Sampling from a uniform Dirichlet distribution I'm trying to get a sample of points distributed uniformly in the 26-dimensional simplex (otherwise put, uniformly distributed 27-dimensional probability vectors). As I have been told, for example, here, the right way to do this is to sample from the uniform Dirichlet distribution.
The issue I am finding is that a largish sample from this distribution contains no points near the vertices of the simplex. In numpy:
from numpy.random import dirichlet
points = dirichlet([1] * 27, size=1000000)

After doing this repeatedly, numpy.max(points) is typically around .5. In that million samples nothing gets closer to the vertex.
I assume this is correct (and my 27-dimensional intuitions are wildly unreliable anyway). My question is: how much more should I sample in order to have, say a .9 probability of getting a point with a value of a coordinate of .9 or higher? If this turns out to be an unworkable sample, is there any other way I could coax the distribution to give me more extreme points?
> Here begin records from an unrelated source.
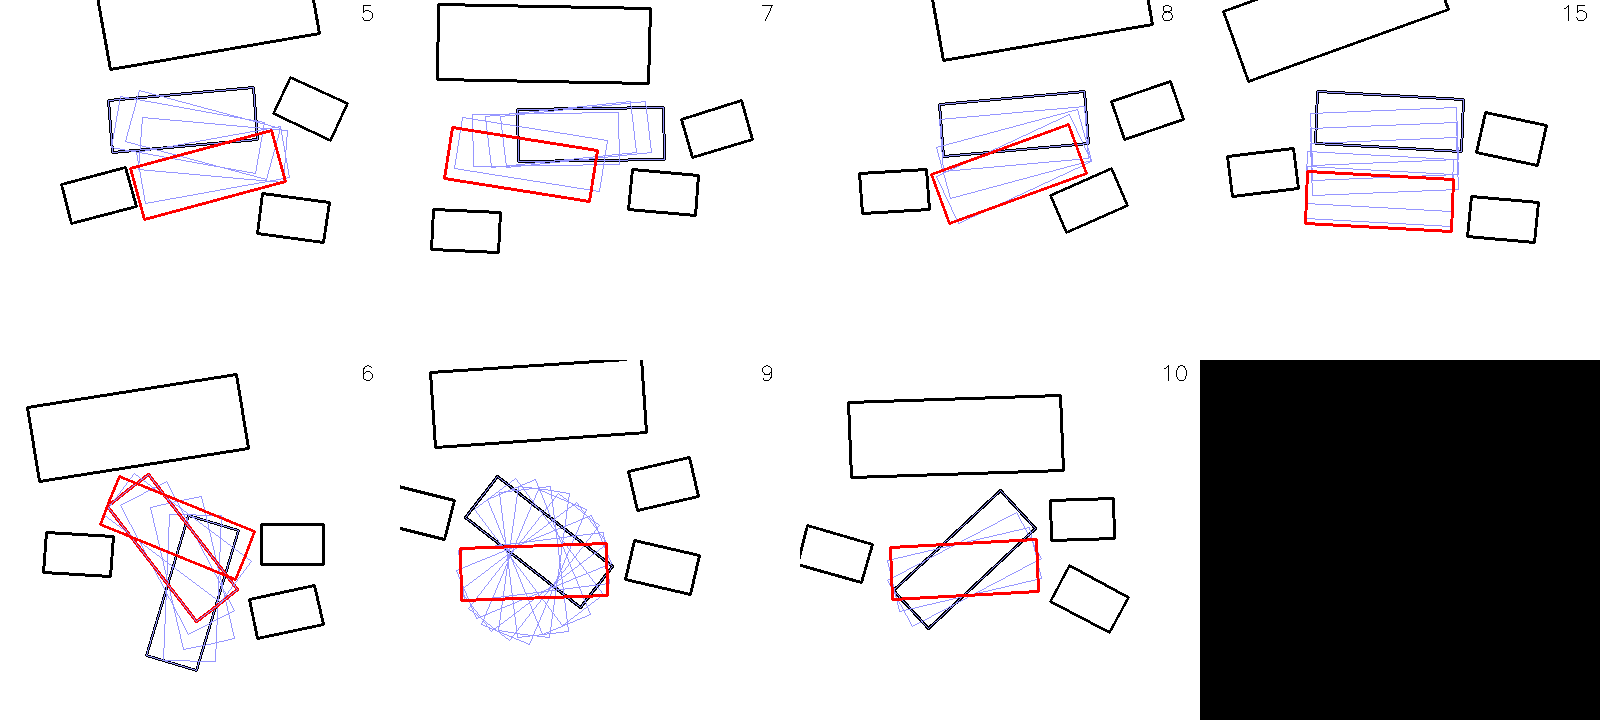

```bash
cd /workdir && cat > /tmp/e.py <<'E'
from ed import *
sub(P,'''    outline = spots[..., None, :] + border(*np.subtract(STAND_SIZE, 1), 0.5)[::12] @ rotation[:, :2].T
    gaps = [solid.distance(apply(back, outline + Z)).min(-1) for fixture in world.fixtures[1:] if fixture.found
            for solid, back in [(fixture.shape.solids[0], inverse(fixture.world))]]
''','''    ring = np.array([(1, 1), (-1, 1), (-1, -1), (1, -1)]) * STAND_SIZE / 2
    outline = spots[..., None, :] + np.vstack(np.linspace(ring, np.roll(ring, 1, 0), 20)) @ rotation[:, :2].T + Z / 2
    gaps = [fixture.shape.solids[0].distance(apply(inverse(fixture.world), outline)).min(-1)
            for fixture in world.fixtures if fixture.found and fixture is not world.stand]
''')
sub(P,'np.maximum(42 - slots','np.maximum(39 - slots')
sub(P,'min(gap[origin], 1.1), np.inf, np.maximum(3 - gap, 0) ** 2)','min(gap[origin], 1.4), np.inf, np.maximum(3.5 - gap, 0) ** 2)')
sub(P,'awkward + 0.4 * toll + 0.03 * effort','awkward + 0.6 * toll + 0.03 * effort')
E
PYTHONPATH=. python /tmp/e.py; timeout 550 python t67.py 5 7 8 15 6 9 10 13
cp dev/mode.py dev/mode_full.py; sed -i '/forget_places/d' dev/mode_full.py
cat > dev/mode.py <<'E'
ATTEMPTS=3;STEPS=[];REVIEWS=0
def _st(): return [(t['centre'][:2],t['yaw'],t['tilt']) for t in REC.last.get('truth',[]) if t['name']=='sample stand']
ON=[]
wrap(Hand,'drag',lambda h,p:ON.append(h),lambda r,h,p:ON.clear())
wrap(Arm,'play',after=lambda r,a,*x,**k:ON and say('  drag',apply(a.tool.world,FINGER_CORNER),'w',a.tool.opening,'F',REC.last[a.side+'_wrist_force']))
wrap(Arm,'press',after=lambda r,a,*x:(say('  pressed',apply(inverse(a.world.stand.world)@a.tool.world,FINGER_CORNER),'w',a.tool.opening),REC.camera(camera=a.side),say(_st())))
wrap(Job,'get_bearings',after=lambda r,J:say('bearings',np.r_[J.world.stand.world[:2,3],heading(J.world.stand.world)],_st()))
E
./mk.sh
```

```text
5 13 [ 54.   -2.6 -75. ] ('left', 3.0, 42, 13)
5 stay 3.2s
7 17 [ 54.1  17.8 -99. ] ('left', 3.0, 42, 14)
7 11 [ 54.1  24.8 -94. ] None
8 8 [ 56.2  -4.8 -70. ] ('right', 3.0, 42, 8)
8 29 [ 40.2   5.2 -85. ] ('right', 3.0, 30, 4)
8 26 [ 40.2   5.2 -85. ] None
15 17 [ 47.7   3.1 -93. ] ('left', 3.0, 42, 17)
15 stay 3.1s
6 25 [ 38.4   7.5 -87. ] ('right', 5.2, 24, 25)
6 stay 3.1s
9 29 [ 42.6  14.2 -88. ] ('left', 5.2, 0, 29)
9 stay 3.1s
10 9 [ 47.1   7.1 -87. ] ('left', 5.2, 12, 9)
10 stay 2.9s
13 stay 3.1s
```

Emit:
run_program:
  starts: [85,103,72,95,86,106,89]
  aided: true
 A: Say you have $n=27$ coordinates. The probability that one of them is greater than $q=0.9$ is $n$ times the probability that a particular one of them is greater than $q$, as long as $q\ge\frac12$, since in this case these $n$ events are mutually exclusive.
Now the probability density for one coordinate $x_1$ is proportional to $\left(1-x_1\right)^{n-2}$ (since $1-x_1$ is left for the remaining $n-1$ coordinates to sum to in an $(n-2)$-dimensional simplex). The probability for $x_1\gt q$ is thus
\begin{eqnarray*}
\mathsf P\left(x_1\gt q\right)&=&\frac{\int_q^1\left(1-x_1\right)^{n-2}\;\mathrm dx_1}{\int_0^1\left(1-x_1\right)^{n-2}\;\mathrm dx_1}
\\
&=&
\frac{\int_0^{1-q}x_1^{n-2}\;\mathrm dx_1}{\int_0^1x_1^{n-2}\;\mathrm dx_1}
\\
&=&
\left(1-q\right)^{n-1}\;.
\end{eqnarray*}
In your case, with $n=27$ and $q=0.9$, this is $10^{-26}$, so the overall probability is $27\cdot10^{-26}$. To have a $.9$ probability for this to happen, you'd need to draw $k$ samples such that
$$
\left(1-27\cdot10^{-26}\right)^k\le1-0.9\;,
$$
and solving for $k$ yields
\begin{eqnarray*}
k&\ge&\frac{\log(1-0.9)}{\log\left(1-27\cdot10^{-26}\right)}
\\&\simeq&-\frac1{27}10^{26}\log0.1
\\&\simeq&8.5\cdot10^{24}\;.
\end{eqnarray*}
So you'd better start drawing samples right away; the universe might end any time soon.